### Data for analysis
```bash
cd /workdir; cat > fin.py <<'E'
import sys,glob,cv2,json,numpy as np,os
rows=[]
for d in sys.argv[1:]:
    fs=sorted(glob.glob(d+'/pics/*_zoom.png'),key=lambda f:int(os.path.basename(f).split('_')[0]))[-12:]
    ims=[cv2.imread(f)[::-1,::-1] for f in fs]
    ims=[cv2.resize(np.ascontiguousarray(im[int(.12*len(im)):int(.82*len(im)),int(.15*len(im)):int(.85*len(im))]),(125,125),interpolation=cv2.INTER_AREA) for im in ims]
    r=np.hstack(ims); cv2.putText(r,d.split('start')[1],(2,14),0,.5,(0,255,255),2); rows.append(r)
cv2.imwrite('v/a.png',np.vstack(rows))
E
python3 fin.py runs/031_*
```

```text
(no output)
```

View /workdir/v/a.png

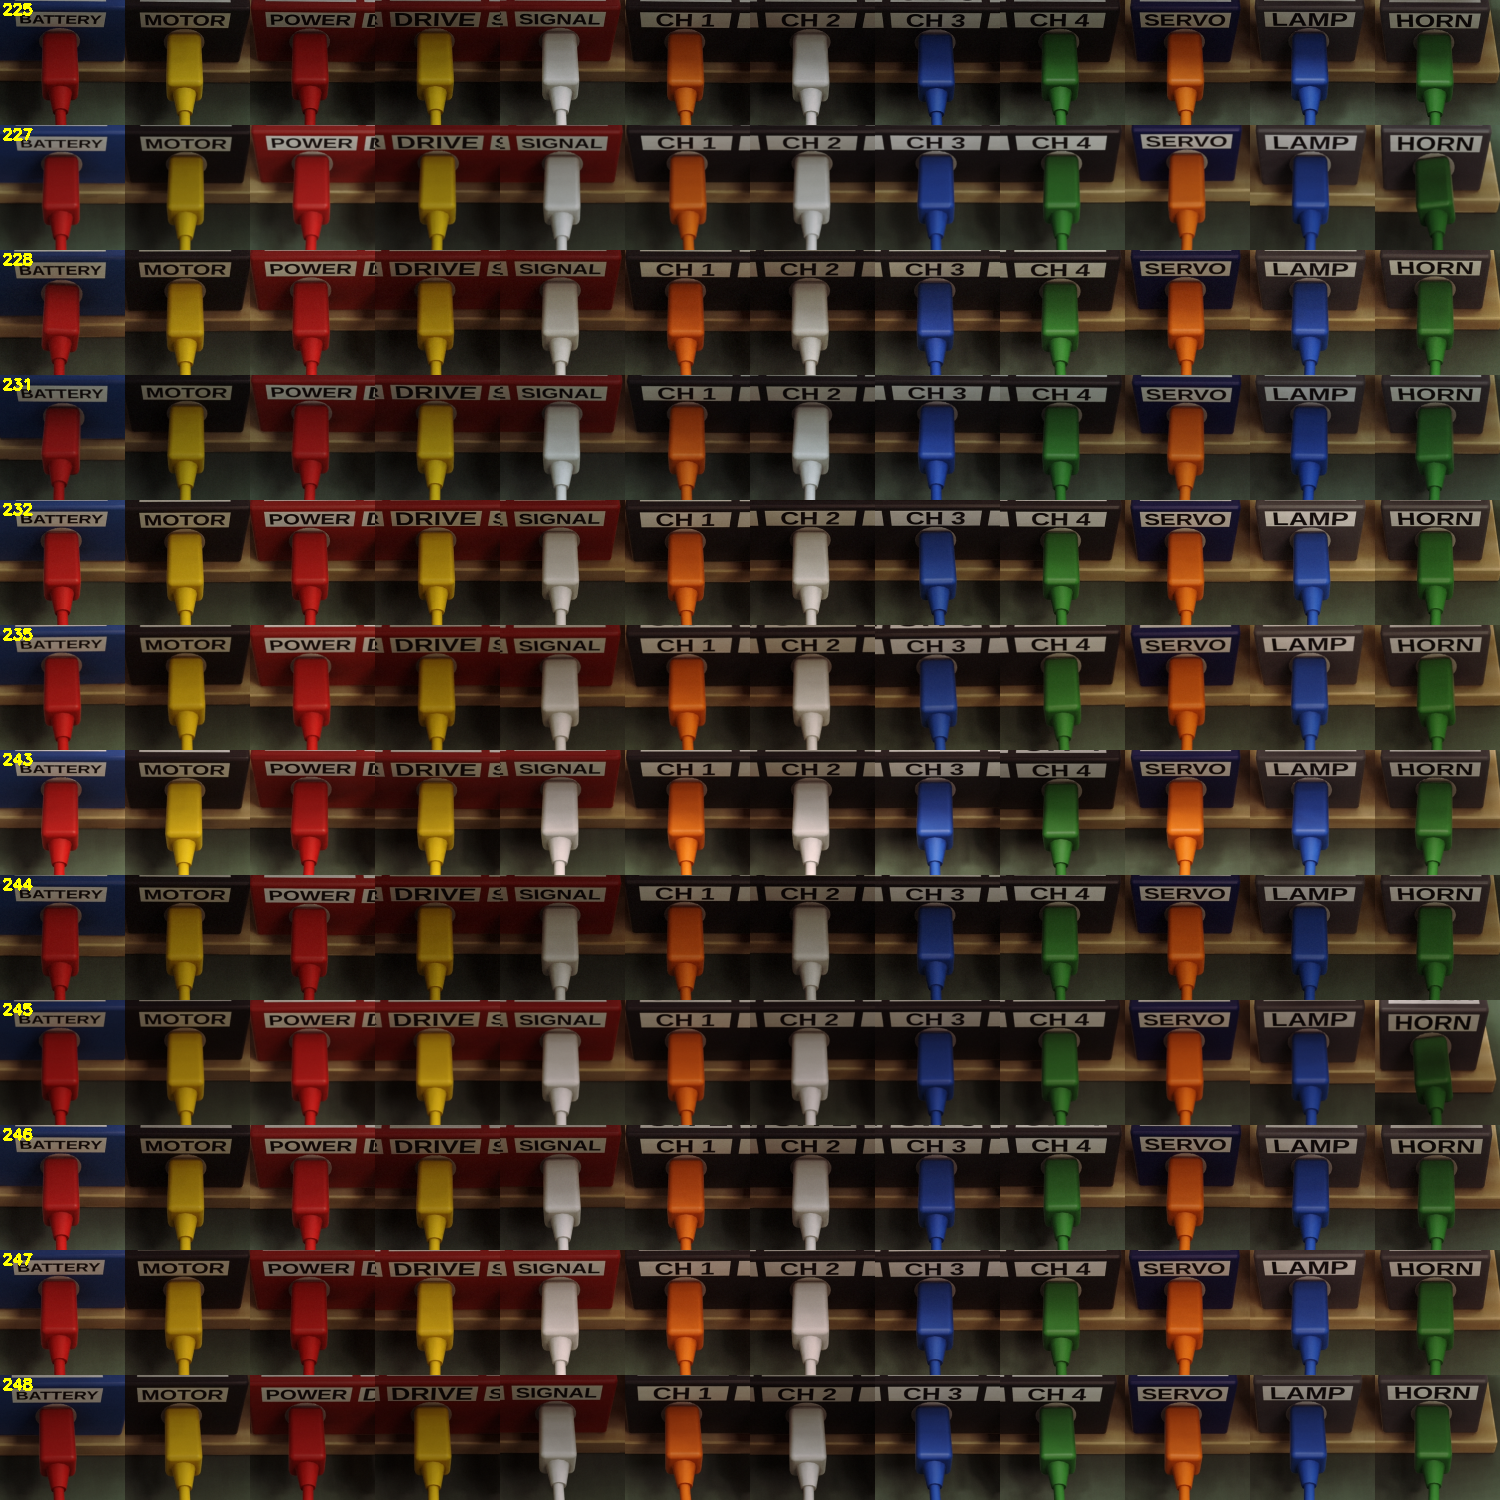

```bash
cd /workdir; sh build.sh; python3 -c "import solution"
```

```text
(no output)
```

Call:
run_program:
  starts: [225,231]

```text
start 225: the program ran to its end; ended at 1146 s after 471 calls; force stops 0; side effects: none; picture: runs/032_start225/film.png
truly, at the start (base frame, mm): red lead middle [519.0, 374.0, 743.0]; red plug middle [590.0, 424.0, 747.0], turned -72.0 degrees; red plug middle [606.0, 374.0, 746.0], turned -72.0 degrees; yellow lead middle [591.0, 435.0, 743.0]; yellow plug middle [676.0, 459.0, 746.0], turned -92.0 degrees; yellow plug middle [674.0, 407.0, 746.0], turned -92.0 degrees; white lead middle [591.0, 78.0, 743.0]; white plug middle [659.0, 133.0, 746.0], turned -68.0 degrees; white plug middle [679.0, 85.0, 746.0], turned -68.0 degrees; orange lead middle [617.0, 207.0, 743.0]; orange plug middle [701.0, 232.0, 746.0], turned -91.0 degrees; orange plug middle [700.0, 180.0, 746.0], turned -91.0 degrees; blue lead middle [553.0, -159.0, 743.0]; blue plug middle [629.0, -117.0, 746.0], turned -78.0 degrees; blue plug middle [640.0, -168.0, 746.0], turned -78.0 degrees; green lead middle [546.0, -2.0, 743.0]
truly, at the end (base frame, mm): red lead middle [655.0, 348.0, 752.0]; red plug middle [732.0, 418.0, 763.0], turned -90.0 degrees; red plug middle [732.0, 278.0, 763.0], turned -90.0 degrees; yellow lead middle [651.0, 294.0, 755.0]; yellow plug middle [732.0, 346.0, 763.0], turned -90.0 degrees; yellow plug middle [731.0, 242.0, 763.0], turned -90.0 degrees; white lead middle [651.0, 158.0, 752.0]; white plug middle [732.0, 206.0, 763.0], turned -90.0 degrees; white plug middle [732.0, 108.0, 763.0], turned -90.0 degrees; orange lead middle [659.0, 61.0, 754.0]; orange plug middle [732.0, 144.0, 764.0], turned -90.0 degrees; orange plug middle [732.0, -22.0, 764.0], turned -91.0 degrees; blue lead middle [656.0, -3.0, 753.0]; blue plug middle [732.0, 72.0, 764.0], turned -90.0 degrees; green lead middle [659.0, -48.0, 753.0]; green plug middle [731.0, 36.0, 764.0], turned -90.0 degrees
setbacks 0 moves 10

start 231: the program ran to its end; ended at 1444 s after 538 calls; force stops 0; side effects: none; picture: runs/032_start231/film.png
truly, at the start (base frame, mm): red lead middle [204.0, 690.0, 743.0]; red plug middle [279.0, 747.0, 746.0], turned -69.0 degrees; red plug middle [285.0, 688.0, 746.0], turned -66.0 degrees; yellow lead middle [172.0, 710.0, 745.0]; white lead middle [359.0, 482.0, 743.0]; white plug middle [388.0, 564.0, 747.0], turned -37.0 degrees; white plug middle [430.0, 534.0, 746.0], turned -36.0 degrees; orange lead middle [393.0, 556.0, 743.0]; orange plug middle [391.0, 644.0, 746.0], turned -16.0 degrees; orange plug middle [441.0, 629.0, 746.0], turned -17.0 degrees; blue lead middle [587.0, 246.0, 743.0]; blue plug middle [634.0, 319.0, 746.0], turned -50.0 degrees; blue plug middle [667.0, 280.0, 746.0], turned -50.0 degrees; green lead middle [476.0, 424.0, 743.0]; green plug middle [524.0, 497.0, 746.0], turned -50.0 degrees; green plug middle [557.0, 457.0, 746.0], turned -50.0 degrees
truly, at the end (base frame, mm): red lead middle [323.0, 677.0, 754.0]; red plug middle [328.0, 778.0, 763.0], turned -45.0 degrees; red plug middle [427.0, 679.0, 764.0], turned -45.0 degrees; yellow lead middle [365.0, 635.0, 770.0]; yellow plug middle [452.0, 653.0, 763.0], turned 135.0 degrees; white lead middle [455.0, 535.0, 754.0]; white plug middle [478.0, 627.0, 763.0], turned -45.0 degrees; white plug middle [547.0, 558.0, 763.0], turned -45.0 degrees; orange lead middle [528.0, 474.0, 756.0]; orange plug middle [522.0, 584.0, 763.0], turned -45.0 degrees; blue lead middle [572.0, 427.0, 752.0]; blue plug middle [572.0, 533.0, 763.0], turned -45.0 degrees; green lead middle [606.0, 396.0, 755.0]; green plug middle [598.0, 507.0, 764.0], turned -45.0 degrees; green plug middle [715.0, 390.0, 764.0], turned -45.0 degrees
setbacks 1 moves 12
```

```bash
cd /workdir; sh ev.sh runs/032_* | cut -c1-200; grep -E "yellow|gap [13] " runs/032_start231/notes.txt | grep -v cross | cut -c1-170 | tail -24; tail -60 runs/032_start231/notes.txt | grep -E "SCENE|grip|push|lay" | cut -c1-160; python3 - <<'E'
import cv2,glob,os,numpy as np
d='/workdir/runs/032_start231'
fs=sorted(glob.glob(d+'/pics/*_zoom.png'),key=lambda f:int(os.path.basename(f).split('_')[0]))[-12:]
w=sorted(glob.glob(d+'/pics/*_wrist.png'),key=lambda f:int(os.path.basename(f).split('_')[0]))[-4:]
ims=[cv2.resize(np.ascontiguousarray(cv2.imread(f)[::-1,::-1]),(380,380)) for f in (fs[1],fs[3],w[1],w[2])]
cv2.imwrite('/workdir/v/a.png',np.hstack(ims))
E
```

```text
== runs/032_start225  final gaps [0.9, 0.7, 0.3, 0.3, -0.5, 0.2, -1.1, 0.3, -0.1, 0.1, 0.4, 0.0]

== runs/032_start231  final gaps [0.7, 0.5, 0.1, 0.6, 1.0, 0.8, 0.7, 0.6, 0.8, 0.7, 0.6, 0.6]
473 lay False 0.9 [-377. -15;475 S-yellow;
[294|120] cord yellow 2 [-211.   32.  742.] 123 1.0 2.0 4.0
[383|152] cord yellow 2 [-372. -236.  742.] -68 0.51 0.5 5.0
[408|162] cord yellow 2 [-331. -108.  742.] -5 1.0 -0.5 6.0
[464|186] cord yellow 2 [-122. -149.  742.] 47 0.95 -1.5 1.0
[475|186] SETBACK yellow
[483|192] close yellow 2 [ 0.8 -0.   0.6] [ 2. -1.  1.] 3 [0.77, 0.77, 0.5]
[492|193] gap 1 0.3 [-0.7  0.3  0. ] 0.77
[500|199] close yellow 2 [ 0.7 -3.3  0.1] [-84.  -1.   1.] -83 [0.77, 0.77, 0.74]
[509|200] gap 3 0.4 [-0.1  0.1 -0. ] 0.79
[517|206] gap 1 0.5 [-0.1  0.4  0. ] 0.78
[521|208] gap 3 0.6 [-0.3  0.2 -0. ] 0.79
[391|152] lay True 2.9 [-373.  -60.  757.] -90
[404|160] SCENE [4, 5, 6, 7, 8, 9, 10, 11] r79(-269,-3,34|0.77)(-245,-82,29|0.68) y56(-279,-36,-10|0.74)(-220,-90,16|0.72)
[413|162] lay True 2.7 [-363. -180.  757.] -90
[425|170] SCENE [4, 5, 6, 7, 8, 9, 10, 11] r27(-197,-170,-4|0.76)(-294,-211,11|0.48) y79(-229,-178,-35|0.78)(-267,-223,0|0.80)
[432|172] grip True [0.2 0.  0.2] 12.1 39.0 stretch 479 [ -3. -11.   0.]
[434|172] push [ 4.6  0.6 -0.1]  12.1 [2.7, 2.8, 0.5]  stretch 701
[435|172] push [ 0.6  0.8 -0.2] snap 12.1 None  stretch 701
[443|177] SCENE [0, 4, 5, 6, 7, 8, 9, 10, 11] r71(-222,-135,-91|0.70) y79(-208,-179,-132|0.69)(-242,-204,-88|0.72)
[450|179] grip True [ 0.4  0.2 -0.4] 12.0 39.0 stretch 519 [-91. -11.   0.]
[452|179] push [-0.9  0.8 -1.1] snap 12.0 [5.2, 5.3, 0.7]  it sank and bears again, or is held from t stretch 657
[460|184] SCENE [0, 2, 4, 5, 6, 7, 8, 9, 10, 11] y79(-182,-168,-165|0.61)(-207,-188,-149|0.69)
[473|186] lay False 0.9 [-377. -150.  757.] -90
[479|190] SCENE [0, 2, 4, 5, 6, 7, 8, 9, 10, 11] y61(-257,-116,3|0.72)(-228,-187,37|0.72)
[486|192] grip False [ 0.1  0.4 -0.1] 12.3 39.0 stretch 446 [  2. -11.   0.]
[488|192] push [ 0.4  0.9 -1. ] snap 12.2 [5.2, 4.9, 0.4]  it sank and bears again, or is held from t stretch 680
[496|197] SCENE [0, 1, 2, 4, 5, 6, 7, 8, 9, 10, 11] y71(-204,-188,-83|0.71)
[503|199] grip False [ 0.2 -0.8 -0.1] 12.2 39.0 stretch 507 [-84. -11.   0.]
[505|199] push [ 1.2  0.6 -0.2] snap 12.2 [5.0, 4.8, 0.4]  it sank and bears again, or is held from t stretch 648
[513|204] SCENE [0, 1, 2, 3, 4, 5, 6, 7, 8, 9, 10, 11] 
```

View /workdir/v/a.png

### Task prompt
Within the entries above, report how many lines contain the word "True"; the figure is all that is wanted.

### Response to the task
4